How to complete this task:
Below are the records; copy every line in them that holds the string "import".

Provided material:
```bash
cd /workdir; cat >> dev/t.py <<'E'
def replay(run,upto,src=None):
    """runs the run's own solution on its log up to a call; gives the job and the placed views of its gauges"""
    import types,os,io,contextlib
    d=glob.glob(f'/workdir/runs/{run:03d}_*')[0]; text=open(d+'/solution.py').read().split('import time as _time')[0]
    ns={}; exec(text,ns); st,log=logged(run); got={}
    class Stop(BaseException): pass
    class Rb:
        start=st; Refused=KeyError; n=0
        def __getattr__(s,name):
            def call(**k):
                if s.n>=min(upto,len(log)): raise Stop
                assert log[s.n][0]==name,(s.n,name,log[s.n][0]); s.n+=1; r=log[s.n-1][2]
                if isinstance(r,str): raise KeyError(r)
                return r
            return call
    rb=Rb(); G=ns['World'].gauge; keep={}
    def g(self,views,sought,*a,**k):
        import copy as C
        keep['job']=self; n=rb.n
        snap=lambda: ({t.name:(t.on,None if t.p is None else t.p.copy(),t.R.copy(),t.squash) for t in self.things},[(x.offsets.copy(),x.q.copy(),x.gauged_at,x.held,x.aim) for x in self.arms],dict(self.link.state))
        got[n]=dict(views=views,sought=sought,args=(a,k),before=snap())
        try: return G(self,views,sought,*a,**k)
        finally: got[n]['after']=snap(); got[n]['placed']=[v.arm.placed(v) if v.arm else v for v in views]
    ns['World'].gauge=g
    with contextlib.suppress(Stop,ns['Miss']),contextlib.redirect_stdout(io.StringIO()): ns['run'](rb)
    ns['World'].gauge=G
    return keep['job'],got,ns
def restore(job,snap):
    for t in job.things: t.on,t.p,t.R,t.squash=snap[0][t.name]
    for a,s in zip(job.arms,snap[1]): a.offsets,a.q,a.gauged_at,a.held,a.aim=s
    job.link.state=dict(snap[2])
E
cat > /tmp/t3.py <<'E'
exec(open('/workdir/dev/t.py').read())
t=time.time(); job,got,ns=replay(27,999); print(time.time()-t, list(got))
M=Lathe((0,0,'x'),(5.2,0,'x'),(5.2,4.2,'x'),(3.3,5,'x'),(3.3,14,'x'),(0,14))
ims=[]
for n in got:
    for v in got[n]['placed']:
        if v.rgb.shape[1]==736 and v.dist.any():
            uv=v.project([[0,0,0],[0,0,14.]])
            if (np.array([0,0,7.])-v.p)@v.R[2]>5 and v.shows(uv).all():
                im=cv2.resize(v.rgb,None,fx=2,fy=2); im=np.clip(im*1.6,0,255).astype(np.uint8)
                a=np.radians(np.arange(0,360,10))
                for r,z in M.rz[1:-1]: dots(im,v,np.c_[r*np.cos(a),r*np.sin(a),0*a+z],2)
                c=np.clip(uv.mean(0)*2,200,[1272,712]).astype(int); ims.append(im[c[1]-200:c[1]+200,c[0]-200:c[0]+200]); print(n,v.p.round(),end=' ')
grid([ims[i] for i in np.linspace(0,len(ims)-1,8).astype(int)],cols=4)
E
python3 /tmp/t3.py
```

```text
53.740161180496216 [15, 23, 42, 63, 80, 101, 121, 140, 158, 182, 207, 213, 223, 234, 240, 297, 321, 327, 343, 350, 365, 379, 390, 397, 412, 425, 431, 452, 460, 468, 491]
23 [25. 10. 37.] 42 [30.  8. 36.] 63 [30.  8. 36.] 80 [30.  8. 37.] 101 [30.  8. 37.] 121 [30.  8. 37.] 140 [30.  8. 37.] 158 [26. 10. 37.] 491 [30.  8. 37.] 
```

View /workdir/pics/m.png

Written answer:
    import types,os,io,contextlib
    d=glob.glob(f'/workdir/runs/{run:03d}_*')[0]; text=open(d+'/solution.py').read().split('import time as _time')[0]
        import copy as C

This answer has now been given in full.